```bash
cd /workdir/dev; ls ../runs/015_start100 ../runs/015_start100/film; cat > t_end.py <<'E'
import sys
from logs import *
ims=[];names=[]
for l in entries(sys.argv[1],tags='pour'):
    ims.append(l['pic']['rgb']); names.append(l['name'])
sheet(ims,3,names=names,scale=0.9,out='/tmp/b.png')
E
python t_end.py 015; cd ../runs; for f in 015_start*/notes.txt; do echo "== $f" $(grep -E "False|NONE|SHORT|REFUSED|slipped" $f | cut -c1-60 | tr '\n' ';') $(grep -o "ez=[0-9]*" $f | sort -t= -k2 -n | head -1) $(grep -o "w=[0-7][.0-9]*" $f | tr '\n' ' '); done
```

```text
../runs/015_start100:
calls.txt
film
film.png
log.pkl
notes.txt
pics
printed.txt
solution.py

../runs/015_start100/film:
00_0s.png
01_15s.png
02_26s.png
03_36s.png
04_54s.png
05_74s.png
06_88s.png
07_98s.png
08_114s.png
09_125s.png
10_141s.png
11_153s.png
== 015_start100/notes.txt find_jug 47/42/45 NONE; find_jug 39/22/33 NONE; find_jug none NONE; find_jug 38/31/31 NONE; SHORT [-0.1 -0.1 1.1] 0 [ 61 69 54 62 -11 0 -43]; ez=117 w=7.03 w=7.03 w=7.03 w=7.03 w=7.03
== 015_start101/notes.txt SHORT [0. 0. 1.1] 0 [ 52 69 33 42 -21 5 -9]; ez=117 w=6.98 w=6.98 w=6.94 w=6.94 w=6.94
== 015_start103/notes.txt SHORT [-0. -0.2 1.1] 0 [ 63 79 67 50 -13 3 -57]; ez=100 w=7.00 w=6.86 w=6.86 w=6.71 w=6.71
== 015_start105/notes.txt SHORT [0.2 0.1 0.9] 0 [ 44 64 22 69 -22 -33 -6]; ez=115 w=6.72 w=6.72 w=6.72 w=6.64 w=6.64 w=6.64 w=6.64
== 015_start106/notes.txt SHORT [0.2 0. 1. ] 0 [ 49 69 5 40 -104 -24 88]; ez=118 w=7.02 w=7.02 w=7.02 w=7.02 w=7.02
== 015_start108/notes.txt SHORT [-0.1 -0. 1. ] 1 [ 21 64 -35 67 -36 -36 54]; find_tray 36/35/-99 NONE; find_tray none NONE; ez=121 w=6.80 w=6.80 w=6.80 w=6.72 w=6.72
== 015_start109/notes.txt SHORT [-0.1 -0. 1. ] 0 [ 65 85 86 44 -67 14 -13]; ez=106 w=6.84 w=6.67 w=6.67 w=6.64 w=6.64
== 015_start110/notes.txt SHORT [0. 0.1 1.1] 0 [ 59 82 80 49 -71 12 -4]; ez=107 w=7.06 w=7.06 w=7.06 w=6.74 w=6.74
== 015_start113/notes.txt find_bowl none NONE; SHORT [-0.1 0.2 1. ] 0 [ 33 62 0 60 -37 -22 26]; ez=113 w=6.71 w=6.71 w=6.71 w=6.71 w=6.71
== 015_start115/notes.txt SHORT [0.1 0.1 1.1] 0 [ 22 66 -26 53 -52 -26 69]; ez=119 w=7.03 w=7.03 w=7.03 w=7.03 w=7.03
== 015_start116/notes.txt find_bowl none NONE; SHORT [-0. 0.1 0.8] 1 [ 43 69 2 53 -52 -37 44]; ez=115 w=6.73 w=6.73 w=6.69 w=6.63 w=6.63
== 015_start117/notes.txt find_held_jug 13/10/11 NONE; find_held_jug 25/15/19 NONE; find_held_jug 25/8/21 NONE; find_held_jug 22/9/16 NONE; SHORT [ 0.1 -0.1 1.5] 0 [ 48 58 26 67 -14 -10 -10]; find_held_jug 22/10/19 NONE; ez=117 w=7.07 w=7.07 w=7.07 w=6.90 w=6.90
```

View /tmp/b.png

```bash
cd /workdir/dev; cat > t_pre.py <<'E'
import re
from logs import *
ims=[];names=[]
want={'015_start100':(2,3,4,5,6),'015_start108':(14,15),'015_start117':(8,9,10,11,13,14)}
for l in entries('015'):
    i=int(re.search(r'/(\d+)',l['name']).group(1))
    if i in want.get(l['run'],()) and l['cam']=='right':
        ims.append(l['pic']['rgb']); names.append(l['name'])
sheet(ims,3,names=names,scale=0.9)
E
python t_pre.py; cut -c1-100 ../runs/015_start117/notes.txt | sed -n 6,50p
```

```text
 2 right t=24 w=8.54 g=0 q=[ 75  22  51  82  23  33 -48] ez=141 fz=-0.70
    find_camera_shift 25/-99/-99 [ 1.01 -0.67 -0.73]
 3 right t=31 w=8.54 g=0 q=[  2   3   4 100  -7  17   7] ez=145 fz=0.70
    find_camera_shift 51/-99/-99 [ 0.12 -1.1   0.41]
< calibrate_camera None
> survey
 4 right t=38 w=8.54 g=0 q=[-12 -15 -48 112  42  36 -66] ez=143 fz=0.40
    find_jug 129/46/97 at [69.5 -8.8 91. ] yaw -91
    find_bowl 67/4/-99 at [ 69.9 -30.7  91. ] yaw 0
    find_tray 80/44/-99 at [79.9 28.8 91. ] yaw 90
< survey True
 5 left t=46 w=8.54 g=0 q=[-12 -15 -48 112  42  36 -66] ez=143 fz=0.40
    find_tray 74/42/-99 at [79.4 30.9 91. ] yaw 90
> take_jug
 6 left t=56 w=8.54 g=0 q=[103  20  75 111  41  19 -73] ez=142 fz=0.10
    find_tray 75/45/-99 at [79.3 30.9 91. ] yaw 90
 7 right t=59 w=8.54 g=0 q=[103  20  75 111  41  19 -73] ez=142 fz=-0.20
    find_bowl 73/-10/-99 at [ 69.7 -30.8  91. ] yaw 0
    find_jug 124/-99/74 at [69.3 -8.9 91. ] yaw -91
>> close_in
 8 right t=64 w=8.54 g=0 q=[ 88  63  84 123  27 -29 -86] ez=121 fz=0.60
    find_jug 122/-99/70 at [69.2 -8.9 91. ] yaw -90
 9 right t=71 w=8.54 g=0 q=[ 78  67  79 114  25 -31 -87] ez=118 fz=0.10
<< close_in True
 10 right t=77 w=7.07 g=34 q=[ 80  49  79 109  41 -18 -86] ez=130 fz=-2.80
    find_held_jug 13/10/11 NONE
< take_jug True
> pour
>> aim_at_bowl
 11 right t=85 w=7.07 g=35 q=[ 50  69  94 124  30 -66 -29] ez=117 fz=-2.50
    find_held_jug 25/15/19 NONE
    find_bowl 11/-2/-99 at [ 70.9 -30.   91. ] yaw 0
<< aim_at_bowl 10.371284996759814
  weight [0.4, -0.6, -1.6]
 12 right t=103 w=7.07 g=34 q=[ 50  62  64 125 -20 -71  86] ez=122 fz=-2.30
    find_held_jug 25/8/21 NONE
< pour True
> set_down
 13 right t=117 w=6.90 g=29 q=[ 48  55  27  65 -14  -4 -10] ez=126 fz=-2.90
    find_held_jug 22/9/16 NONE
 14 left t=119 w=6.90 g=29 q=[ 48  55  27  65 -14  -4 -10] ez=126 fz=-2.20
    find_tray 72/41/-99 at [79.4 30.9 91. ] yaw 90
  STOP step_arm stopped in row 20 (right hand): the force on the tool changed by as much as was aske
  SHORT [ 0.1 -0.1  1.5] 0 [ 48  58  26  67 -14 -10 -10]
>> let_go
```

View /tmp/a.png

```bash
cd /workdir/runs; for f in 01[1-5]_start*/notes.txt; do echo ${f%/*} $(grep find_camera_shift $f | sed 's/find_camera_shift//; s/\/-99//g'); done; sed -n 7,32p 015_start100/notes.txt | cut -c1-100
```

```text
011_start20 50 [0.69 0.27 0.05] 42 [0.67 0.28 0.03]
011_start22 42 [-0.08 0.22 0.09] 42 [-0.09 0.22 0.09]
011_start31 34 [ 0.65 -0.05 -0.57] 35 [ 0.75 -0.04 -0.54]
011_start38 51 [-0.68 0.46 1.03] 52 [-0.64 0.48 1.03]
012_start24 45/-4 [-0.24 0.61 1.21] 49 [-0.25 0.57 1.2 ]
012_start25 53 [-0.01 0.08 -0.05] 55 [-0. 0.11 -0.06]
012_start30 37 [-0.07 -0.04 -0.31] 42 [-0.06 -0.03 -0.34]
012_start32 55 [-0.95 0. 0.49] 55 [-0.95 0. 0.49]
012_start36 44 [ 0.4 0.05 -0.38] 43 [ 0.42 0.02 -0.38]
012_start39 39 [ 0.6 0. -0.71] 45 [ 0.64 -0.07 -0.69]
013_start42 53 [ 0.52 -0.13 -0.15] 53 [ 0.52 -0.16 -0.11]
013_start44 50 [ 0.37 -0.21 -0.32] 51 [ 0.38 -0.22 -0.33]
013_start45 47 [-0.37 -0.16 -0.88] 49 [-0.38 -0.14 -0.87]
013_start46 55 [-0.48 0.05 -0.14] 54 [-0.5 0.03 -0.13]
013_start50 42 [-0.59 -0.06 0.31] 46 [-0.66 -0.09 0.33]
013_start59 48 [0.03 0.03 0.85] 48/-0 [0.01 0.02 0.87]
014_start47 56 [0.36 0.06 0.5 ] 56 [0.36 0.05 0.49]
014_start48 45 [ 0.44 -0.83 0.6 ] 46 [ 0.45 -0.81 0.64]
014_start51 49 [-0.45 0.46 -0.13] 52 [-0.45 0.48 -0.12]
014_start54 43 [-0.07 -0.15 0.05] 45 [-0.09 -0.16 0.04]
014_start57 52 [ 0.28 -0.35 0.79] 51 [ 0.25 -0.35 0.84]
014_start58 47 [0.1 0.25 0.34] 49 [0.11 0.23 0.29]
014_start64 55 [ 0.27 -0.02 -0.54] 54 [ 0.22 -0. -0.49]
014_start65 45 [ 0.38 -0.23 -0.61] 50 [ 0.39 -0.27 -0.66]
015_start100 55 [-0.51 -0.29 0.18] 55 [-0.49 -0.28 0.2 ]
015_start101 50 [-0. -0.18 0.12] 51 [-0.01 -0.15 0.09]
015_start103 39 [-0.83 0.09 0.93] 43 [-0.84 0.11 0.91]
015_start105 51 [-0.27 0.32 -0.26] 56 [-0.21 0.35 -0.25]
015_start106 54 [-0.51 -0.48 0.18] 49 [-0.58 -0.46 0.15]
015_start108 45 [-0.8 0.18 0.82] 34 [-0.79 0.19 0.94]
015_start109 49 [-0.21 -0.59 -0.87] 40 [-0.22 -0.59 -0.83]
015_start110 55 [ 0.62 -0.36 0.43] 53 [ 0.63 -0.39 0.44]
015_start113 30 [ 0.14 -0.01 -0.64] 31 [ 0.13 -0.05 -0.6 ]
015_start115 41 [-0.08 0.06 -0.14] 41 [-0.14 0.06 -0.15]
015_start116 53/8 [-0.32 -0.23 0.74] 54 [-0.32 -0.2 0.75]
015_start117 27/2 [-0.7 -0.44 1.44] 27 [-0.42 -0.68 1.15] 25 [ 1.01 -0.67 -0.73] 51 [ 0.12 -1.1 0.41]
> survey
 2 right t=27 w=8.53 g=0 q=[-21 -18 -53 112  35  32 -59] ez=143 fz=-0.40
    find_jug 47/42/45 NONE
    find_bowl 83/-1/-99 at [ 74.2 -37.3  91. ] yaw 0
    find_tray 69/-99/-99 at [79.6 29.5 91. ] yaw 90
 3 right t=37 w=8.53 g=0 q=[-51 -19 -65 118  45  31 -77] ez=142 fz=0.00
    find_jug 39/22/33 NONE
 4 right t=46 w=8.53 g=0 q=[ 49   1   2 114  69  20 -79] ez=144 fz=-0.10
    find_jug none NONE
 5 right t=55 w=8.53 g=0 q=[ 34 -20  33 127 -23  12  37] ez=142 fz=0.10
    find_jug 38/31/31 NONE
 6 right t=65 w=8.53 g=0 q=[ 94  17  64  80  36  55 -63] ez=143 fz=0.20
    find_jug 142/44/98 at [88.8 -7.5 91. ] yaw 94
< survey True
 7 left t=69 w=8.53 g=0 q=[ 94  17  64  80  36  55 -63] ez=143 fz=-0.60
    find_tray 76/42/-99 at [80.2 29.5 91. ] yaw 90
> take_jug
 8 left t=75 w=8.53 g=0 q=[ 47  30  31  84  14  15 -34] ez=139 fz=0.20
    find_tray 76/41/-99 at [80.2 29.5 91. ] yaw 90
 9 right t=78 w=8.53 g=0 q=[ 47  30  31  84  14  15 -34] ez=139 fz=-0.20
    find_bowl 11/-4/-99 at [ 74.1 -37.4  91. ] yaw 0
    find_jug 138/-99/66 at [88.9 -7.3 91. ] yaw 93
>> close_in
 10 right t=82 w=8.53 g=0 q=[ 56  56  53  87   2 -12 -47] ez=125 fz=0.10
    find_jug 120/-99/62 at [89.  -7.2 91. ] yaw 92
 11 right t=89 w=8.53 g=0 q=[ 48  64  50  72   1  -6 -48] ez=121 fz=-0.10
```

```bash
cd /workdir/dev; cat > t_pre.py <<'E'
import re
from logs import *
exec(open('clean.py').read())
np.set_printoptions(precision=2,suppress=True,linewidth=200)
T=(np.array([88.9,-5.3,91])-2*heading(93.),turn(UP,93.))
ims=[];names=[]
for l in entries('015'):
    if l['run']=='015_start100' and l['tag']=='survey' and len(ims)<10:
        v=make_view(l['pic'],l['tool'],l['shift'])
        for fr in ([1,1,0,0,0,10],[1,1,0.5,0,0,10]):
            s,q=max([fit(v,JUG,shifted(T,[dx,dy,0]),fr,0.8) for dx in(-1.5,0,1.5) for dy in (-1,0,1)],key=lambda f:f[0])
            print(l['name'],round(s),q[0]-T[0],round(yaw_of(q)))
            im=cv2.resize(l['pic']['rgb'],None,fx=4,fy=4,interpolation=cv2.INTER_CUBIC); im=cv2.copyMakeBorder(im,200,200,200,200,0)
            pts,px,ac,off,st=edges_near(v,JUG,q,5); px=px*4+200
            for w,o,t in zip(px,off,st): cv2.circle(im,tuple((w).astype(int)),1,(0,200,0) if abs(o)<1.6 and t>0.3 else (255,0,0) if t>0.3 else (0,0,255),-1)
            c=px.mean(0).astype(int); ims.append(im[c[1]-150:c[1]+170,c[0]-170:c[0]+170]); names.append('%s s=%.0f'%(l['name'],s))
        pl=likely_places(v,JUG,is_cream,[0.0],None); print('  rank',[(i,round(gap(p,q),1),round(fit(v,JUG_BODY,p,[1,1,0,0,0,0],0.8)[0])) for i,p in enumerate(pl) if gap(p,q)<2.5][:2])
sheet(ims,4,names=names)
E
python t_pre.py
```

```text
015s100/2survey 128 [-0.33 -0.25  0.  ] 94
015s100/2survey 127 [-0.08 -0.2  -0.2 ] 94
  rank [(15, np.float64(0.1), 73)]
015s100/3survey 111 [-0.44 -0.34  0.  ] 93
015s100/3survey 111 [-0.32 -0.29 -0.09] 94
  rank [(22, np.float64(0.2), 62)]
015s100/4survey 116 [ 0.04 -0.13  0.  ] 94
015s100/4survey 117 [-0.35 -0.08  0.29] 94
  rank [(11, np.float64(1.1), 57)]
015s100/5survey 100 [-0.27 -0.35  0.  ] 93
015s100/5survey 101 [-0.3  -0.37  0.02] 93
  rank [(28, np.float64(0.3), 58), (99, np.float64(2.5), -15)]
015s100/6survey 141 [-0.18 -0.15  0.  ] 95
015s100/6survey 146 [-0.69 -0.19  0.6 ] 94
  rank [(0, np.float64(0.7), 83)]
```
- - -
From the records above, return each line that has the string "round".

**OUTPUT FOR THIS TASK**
            print(l['name'],round(s),q[0]-T[0],round(yaw_of(q)))
        pl=likely_places(v,JUG,is_cream,[0.0],None); print('  rank',[(i,round(gap(p,q),1),round(fit(v,JUG_BODY,p,[1,1,0,0,0,0],0.8)[0])) for i,p in enumerate(pl) if gap(p,q)<2.5][:2])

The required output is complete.